Коршак устроился так, чтобы ему было видно Воскобойникова на кухне.
— Вы из Москвы, Володя, вы позволите по имени?
— Ради бога. Я давно оттуда. — Он неожиданно засмеялся. — Я давно из Москвы, но я всегда оттуда. Там и мама у меня.
— Мне знаком ваш дом. Нет, не то чтобы знаком, а понятен. А вот я никогда не умел так врастать в землю, — сказал Коршак, когда Воскобойников появился с кофейничком и чашками. — Я всегда представлял себе свой дом другим или вообще не мог представить.
Он приналег на это слово «свой», мысленно отделяя дом, в котором действительно жил, от того, какой мечтался ему все время.
— Вы знаете, — медленно проговорил Воскобойников, — ведь я совершенно четко понимаю, о чей вы говорите. Но у меня один дом — этот.
И странное, и удивительное это качество Воскобойникова, понятое Коршаком с первых минут их знакомства, — слушать особенно остро, с каким-то предвидением, что ли, — вновь поразило его.
— Я не представил вас этим людям, неуместно было бы. Вы сейчас поймете.
Воскобойников поднялся, подошел к письменному столу и вернулся с рулоном кальки. Пристроить ее было некуда. Тогда Коршак сказал:
— Давайте на стол, а кофе на пол поставим.
— Сейчас вы поймете, — повторил Воскобойников. — Вот наш участок. На всех картах — это маленький червячок. Нас с вами сейчас там и не видно было бы. Но это — наш участок, мой участок. А те двое — авторы проекта. Их, авторов, много, но и они авторы, а первый — даже руководитель. Они, ученые, прилетели ко мне, к угрюмому исполнителю. Дело не в названии, черт возьми! Дело вот в чем: удобно считать себя великанами, стоящими на плечах карликов.
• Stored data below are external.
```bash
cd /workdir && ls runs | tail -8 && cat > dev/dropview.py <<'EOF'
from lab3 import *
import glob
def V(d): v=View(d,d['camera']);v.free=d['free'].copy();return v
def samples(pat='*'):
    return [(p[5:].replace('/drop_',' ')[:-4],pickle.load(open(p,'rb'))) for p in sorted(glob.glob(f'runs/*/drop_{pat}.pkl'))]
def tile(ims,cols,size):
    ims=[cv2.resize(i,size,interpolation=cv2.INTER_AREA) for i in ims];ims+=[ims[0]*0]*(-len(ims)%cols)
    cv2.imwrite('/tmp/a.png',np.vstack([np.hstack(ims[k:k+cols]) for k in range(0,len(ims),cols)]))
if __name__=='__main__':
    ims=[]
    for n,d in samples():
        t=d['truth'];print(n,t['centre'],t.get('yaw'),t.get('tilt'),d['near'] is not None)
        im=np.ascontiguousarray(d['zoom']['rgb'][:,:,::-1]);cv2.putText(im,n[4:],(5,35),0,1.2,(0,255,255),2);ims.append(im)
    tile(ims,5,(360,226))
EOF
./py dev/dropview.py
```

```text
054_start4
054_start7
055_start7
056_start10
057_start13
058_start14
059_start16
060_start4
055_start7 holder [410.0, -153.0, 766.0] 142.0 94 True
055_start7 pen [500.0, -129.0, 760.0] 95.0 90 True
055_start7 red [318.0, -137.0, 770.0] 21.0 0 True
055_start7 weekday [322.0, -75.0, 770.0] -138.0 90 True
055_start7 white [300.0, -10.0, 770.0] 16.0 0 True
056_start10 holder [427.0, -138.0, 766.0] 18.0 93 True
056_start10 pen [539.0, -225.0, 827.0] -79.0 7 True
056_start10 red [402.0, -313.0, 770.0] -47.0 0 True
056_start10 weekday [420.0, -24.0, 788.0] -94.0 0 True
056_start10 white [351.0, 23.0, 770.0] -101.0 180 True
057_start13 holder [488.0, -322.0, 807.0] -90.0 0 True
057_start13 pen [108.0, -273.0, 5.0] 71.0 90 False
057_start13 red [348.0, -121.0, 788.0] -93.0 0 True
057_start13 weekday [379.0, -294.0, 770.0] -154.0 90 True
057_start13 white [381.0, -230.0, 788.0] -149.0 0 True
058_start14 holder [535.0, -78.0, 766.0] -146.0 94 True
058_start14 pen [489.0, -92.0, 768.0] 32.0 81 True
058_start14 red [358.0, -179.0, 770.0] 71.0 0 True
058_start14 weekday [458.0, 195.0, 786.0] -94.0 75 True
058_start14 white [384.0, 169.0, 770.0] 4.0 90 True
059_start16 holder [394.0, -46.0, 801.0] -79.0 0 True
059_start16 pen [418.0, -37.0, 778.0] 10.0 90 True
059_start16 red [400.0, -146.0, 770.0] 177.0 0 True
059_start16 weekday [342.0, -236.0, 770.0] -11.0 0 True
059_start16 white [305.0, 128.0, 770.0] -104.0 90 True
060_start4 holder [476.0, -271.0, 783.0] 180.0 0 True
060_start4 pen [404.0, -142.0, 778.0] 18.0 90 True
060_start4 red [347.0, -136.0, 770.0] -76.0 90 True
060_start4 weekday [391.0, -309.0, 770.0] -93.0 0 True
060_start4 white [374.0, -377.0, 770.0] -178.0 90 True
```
Труднее считать себя просто человеком, стоящим на плечах гигантов. Я не хотел начинать с теории. Я хотел сначала показать вам. Но они прилетели, эти люди… Как вы думаете, сколько было попыток сделать то же самое, чем занимаемся мы сейчас? Вот до этой самой точки, где мы сейчас с вами сидим, было три. Мы четвертые, дальше уже только две. А еще дальше, насколько мне известно, мы будем первыми. Никто, кроме нас, туда не устремлялся. И вот мы идем иначе. Где на несколько километров, где только на километр, порою даже на сотни метров в стороне. Все наши предшественники пытались пройти по высотам. Мы обходим высоты. А те — эти предыдущие — рубили тоннели только самые необходимые. Завтра. Завтра я покажу вам один такой тоннель.
— Я буду благодарен, вам, Володя, — сказал Коршак и подумал, что редакция вряд ли этим заинтересуется.
— Когда все будет готово, — продолжал Воскобойников, — и это все перестанет считаться стройкой, а заживет самостоятельной жизнью, возникнут свои расчеты, своя особая экономика, свои взаимосвязи. Откроются иные законы. Нам еще трудно предвидеть все последствия этого предприятия. Мы влезем в недра, поставим заводы, города с жильем, канализацией, водопроводом, появятся коммуникации, аэродромы… Что давала эта земля всему человечеству, всей планете? Ведь что-то же давала! Вон ведь какой кусище! Практически сейчас мы можем освоить все, просверлить на огромную глубину скважины. Мы уже почти можем все. И только одного я не знаю, ни от кого не слышал, не читал ничего убедительного: зачем? Что обойдется дороже — освоение или последствия?..
— Вы знаете, — Воскобойников снова назвал Коршака по имени и отчеству. — Наши расходы, сколько бы мы ни затратили на это проникновение в будущее, в скором будущем, в самом ближайшем, вот даже по окончании строительства, не станут значить ничего. Там, в будущем, может, лишь головами покачают. Но с будущим этим мы уже соприкасаемся — последствиями. Вы видели озеро?
— Видел, — сказал Коршак. — Странное какое-то. Мертвое, что ли.
— Черт его знает, но мне кажется, оно боится, потому оно и такое сейчас. Его ведь не будет. Оно погибнет, это озеро. Здесь много воды. Страшно много. Но вообще она никогда на земле не может быть лишней. И если где-то на иной планете определят воду — значит, там есть жизнь… Знаете, что я здесь нашел? Вы должны об этом узнать.